A new study, conducted by the University of Florida Center for Coastal Solutions with help from Sanibel-Captiva Conservation Foundation, has recently confirmed the long-assumed link between human activity at Florida’s largest freshwater lake, Lake Okeechobee, and red tide blooms that are responsible for the widespread death of marine animals. It is the first scientific study to support the link.
The blooms occur on the coastline when K. brevis algae grows out of control, changing the water’s colour, posing a threat to human health and killing off sea life, including manatees and dolphins.
For years, tourism boards, the sugar and agricultural industry, as well as the government have called the event a ‘naturally occurring’ one, despite widespread belief that the blooms are worsened by human activity further up north. While it is true that the red tide does not naturally occur and it is not directly caused by the discharges, the discharges can significantly worsen these blooms.
Florida’s inland is full of widespread sugar farms and agricultural land and much of the industry runoff goes directly into Lake Okeechobee. The lake then feeds rivers that end up in the Gulf of Mexico. As Jack Davis, professor of environmental history at the University of Florida, said: “If a farmer fertilizes a cornfield in Minnesota, it ends up in the Gulf.”
The study, called Nitrogen-enriched discharges from a highly managed watershed intensify red tide (Karenia brevis) blooms in southwest Florida, analysed the relationship between Lake Okeechobee discharges and red tide blooms near Charlotte Harbor and the Caloosahatchee River Estuary between 2012 and 2021 and now has confirmed the link between the two.
It concluded that the nutrient-enriched lake discharges intensify red tide blooms.

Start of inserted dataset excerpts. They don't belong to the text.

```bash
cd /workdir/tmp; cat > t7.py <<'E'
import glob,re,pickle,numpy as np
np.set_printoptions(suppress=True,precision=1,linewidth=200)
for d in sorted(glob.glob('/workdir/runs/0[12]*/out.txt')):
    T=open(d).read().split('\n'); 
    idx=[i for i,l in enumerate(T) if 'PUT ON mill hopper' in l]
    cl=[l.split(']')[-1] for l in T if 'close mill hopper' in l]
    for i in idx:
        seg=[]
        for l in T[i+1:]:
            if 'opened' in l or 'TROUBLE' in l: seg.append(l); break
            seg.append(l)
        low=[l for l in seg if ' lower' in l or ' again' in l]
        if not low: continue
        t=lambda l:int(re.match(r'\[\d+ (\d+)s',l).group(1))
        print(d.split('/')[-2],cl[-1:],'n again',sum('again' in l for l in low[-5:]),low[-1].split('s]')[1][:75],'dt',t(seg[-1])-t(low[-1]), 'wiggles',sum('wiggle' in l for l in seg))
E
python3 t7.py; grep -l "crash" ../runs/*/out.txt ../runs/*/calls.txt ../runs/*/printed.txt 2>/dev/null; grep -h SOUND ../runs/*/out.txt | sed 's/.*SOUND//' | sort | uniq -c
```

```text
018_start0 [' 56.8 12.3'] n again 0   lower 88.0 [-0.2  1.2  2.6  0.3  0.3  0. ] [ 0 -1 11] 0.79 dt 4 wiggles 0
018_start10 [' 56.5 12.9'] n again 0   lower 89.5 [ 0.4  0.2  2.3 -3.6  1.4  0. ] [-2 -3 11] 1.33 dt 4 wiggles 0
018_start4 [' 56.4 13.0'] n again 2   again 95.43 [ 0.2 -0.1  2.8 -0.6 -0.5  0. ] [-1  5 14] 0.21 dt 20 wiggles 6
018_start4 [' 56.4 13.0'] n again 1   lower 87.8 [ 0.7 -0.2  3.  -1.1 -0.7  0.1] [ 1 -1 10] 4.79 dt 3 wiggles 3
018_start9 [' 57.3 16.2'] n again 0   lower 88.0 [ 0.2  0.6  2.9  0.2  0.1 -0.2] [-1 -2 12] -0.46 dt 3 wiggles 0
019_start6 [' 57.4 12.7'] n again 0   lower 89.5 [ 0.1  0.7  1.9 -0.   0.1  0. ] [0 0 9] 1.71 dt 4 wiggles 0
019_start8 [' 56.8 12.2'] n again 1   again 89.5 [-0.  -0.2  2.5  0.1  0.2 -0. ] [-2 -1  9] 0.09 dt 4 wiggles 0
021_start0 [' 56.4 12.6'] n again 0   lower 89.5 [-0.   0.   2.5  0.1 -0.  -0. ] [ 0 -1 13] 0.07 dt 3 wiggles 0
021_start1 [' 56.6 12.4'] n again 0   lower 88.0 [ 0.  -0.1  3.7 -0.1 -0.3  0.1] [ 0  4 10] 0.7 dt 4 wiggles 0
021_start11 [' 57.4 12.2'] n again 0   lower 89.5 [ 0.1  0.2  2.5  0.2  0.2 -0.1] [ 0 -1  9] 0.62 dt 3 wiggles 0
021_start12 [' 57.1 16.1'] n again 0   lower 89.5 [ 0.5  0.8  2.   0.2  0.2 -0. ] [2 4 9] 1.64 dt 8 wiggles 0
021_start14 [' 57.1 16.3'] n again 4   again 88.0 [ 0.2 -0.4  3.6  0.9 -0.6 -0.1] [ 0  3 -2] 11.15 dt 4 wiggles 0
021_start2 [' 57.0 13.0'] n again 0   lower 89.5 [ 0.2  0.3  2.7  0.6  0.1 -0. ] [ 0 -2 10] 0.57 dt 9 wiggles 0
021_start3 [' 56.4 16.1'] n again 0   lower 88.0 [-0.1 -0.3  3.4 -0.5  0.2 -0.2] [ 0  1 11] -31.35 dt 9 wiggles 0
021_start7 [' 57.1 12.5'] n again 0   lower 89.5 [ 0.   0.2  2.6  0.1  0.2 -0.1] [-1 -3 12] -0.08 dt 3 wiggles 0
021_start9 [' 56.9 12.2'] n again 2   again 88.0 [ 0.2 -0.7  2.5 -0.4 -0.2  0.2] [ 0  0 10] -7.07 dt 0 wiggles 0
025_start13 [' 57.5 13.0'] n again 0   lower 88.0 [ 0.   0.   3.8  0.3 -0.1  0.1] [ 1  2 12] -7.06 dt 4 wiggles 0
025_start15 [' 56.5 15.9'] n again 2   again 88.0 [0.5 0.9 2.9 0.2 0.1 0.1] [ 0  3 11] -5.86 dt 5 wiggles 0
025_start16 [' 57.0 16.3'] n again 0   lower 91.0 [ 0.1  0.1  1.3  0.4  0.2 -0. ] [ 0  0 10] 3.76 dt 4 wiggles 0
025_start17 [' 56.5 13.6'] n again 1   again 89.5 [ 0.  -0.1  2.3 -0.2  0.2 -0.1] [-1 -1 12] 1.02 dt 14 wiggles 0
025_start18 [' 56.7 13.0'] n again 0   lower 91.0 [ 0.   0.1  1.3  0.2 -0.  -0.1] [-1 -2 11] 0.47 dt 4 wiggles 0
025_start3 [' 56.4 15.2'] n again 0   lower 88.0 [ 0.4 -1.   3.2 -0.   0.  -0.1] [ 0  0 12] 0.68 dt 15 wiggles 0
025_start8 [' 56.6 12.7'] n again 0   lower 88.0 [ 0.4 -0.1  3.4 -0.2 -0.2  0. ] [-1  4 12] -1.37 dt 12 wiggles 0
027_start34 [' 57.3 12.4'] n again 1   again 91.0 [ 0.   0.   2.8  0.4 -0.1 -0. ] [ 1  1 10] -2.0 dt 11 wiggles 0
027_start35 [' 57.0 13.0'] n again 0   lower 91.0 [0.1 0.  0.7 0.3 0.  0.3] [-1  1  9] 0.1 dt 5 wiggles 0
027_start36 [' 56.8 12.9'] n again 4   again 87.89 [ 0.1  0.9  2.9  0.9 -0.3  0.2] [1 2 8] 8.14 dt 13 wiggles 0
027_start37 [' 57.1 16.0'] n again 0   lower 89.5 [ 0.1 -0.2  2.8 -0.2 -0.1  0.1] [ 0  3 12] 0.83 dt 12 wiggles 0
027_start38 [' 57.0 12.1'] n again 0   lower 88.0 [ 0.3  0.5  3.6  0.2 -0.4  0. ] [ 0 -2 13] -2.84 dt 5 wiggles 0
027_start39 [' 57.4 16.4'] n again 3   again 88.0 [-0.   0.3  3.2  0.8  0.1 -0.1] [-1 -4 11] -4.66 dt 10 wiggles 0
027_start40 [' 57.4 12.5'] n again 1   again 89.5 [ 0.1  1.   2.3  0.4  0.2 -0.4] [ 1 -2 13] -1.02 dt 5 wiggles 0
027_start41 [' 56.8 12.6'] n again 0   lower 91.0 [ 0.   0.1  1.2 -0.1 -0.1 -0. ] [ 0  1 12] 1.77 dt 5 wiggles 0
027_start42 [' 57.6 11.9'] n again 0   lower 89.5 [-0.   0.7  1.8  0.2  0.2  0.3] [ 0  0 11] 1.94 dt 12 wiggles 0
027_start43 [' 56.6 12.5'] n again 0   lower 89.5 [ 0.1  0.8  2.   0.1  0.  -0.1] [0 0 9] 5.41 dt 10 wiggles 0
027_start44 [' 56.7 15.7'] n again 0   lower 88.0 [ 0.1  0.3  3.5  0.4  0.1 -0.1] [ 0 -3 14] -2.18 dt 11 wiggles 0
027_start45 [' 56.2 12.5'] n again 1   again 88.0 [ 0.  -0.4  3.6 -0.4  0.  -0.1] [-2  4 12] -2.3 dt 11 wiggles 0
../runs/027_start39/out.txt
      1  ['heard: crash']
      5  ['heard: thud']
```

The red tide algae is a marine dinoflagellate that feeds on nutrients such as nitrogen and absorbs excess nutrients in the water to then multiply.
Many organisations and individuals are currently working on programmes and ideas to tackle the blooms, ranging from calls to re-build mangrove forests, coastal marshes, and seagrass beds to create carbon sinks that protect against this kind of pollution, to encouraging regenerative farming incentives. Furthermore, the Florida Red Tide Mitigation and Technology Development Initiative was founded to research red tide, while some believe in the power of Florida’s natural pine and wetland mosaics as a solution to filter water.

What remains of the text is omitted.